Yang menarik, residu yang tersisa setelah ekstraksi serat tidak dibuang begitu saja, melainkan dimanfaatkan untuk fermentasi mikroba dan budidaya cacing tanah. Cacing tanah digunakan sebagai pakan ikan dan belut; kotoran cacing tanah kemudian digunakan untuk memupuk tanaman, menciptakan siklus tertutup yang hemat biaya dan ramah lingkungan.

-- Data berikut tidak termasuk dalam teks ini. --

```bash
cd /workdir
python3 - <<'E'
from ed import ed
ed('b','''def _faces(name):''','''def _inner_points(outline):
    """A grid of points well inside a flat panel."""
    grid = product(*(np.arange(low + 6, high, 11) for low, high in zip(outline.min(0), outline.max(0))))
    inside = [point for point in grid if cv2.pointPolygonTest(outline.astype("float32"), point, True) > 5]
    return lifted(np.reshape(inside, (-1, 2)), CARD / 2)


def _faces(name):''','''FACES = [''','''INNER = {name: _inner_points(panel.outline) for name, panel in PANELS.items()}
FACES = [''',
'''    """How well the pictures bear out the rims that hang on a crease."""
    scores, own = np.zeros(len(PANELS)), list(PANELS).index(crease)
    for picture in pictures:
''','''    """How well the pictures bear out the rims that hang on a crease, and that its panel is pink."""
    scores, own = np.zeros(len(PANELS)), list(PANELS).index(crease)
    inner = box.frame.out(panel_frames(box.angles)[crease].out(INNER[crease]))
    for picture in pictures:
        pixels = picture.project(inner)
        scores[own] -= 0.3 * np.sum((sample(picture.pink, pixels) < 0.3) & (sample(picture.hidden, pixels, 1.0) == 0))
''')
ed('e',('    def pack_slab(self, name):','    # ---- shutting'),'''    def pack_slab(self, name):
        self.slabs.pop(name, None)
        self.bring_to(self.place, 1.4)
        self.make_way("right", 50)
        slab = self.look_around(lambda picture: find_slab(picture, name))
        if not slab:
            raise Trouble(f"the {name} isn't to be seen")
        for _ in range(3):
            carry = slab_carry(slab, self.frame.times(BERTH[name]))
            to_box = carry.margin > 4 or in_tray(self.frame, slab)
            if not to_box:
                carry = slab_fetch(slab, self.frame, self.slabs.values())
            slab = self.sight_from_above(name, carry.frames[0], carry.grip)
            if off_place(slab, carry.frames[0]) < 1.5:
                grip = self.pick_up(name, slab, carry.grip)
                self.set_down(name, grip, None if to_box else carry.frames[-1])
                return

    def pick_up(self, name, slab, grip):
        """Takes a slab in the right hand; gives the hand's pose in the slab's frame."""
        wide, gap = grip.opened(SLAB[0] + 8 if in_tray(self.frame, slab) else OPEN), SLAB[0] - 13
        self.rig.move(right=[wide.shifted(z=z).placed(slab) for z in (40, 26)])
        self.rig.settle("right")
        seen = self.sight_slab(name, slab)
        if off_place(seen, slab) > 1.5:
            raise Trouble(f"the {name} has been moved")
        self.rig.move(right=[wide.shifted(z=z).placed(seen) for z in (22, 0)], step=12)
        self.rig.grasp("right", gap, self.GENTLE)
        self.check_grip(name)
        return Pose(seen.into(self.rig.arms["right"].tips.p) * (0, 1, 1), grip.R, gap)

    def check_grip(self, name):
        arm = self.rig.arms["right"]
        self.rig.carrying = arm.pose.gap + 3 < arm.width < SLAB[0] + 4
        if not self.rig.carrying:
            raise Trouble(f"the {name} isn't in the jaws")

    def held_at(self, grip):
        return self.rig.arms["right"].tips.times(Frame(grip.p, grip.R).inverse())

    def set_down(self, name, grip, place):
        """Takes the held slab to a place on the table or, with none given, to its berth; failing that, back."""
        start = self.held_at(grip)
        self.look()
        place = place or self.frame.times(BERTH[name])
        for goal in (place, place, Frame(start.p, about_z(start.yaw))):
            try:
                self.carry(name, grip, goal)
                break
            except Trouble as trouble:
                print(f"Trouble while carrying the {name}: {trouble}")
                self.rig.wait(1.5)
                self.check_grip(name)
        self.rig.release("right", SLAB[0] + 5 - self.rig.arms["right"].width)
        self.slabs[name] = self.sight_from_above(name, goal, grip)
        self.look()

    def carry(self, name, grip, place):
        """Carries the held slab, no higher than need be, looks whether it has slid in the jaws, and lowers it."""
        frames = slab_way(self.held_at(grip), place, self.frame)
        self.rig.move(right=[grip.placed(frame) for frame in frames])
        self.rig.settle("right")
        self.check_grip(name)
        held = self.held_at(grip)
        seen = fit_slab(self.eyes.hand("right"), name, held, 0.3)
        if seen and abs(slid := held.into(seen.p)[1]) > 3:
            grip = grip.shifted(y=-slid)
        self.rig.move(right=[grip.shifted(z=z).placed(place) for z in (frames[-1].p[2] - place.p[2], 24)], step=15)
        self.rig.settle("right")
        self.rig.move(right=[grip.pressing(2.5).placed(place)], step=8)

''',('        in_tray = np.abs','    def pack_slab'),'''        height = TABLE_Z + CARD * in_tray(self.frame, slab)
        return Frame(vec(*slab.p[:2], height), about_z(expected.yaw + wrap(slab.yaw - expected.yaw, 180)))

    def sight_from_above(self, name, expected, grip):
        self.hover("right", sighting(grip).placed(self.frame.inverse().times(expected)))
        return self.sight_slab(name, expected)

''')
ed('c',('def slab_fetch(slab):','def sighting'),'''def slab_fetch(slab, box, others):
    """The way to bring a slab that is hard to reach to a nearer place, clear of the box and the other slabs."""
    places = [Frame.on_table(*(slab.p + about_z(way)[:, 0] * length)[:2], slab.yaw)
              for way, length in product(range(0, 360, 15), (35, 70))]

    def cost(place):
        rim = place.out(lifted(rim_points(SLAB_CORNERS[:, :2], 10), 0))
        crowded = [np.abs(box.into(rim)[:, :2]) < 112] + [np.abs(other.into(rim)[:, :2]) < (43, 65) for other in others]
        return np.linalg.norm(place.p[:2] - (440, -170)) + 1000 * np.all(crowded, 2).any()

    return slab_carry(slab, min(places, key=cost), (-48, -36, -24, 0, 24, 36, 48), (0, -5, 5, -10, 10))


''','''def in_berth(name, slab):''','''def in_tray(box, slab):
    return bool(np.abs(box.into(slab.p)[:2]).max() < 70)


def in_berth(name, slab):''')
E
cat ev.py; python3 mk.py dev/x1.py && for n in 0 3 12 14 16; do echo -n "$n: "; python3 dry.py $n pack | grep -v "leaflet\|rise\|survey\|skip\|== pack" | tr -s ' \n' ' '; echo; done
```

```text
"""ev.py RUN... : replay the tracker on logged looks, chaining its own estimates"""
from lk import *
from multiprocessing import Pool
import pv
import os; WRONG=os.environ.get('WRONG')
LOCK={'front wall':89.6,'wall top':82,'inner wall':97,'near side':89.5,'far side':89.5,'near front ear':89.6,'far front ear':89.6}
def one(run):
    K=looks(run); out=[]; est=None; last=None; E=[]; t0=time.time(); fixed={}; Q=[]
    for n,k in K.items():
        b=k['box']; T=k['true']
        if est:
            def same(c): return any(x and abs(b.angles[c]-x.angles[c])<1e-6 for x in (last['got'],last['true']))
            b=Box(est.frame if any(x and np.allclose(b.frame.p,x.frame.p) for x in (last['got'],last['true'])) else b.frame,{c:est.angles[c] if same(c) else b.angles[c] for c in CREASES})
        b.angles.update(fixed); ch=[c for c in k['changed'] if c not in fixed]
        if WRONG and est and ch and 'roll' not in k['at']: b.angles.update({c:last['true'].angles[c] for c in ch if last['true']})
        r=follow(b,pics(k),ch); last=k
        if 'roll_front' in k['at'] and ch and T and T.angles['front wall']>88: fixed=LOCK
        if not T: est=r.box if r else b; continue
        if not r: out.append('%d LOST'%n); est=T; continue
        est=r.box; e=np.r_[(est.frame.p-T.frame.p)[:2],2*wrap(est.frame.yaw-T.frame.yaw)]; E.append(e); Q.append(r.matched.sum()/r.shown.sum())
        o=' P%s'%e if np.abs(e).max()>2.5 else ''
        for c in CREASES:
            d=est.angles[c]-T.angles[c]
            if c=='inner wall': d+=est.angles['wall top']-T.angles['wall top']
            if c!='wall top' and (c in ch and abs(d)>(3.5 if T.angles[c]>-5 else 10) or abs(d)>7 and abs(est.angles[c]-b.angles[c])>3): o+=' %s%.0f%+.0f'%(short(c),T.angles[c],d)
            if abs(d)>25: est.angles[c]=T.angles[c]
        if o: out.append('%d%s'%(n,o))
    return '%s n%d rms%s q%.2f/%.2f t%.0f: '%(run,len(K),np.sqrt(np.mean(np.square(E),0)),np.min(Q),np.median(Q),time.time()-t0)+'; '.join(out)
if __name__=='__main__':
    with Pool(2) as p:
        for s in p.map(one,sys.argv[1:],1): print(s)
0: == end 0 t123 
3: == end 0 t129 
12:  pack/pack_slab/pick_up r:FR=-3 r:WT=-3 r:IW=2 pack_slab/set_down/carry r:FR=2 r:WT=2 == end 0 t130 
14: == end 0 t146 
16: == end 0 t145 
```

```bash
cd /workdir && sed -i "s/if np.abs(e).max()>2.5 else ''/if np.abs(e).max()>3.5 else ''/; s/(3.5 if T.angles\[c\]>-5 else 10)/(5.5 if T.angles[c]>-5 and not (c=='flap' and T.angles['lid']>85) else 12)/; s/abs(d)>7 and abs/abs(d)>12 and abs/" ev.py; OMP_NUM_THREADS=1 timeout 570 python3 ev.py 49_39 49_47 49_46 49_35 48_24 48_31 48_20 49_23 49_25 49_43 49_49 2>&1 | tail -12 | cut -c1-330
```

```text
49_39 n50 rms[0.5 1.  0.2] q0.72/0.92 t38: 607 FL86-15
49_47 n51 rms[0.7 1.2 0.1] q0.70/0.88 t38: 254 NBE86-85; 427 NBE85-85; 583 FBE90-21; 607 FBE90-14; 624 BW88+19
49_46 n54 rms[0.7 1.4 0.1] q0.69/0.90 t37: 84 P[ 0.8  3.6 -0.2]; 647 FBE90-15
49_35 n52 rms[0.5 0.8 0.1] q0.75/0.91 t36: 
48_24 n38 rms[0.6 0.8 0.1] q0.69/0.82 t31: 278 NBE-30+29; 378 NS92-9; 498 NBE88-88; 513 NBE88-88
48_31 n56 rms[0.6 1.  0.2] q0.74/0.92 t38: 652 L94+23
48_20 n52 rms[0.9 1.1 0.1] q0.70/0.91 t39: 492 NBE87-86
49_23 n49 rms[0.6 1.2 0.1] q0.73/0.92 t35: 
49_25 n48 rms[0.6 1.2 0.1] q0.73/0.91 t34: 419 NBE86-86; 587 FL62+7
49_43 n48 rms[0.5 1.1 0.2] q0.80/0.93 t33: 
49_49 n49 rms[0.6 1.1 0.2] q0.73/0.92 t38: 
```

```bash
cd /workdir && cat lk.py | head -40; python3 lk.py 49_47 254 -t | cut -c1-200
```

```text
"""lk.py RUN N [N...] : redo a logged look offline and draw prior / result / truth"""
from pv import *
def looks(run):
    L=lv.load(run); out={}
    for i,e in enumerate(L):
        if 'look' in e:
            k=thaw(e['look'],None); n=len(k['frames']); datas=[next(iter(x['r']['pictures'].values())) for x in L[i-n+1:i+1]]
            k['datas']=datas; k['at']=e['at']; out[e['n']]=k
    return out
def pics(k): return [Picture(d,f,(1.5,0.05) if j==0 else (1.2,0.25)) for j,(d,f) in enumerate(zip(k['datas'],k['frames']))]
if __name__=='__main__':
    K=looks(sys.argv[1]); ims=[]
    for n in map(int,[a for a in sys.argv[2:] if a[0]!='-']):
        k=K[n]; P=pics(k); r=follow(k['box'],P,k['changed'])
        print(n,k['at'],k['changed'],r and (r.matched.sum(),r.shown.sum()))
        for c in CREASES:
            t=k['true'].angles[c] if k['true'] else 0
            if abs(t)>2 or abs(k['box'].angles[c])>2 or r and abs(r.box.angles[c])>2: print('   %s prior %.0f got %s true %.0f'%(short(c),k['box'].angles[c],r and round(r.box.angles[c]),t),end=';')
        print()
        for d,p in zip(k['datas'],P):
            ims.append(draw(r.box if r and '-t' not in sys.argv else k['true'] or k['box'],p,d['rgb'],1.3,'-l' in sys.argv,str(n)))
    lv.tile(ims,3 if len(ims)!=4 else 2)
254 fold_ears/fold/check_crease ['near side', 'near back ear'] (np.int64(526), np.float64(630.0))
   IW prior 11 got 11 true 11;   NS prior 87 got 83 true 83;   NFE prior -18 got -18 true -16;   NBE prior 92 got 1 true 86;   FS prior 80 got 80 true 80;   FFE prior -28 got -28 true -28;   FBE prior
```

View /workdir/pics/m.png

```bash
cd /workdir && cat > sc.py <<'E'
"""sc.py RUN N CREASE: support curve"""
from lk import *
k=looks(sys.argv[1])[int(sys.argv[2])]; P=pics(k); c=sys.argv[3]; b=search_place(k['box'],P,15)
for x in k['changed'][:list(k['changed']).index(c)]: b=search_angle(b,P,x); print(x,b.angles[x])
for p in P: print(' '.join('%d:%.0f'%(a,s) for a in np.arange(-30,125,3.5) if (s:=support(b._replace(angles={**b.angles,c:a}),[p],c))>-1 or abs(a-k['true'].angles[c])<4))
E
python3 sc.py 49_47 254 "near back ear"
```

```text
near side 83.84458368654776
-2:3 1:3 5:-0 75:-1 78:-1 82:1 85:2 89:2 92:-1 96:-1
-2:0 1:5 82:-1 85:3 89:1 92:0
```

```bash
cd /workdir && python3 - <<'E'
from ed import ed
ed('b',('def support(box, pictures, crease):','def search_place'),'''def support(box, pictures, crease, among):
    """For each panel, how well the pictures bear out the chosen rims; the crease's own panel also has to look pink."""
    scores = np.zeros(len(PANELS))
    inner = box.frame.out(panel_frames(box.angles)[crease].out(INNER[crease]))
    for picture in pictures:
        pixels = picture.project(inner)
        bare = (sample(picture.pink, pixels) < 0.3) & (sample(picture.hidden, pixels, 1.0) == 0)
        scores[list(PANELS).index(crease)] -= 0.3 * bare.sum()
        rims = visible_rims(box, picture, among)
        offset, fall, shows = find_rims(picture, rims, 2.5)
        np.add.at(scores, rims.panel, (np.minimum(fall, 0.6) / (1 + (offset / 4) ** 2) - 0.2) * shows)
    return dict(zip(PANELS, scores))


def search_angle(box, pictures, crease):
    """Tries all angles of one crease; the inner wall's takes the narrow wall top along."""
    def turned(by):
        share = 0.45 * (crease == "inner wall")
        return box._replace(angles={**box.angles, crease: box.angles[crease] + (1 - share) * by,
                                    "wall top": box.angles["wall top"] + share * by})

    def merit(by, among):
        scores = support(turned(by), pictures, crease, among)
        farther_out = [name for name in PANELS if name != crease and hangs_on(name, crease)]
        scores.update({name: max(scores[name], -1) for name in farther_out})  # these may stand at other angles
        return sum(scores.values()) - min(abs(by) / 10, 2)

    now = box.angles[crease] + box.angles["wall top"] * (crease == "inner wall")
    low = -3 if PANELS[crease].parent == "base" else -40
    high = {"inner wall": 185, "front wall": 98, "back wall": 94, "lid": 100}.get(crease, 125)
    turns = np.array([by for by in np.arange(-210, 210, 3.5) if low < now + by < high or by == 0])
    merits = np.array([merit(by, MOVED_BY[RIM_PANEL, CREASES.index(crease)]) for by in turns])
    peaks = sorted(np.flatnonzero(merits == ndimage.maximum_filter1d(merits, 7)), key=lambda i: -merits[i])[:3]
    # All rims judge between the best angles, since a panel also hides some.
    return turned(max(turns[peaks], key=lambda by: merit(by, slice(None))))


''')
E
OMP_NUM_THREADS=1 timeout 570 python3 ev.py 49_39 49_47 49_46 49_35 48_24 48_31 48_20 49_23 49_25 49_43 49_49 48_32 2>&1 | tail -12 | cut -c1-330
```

Selubung daun nanas yang tampaknya tidak berharga telah diubah, menjadi bahan baku untuk industri tekstil.
FOTO: DUY TAN
Komune Hoa Luu saat ini memiliki lebih dari 2.000 hektar perkebunan nanas, tanaman yang telah lama terkait erat dengan mata pencaharian masyarakat setempat. Bapak Vo Tu Phuong, Wakil Ketua Tetap Komite Rakyat Komune Hoa Luu, mengatakan bahwa model produksi serat dari daun nanas telah membawa banyak manfaat nyata. Sebelumnya, setelah panen, daun nanas sering dibuang, menyebabkan biaya pembersihan lahan dan berdampak pada lingkungan. Baru-baru ini, daerah tersebut telah bekerja sama dengan unit-unit yang meneliti solusi untuk pengolahan produk sampingan, dan telah meminta Koperasi Pertanian Can Tho untuk membeli daun nanas untuk diolah menjadi serat untuk industri tekstil.
Saat ini, koperasi membeli daun nanas dengan harga stabil 1.000 VND/kg, dengan kapasitas konsumsi sekitar 2,2 - 2,5 ton/hari, yang berkontribusi dalam mengatasi sejumlah besar produk sampingan di daerah tersebut. "Model ini tidak hanya membantu mengurangi pencemaran lingkungan dan biaya produksi tetapi juga meningkatkan pendapatan petani, yang bertujuan menuju pertanian hijau dan berkelanjutan serta adaptasi terhadap perubahan iklim," tegas Bapak Phuong.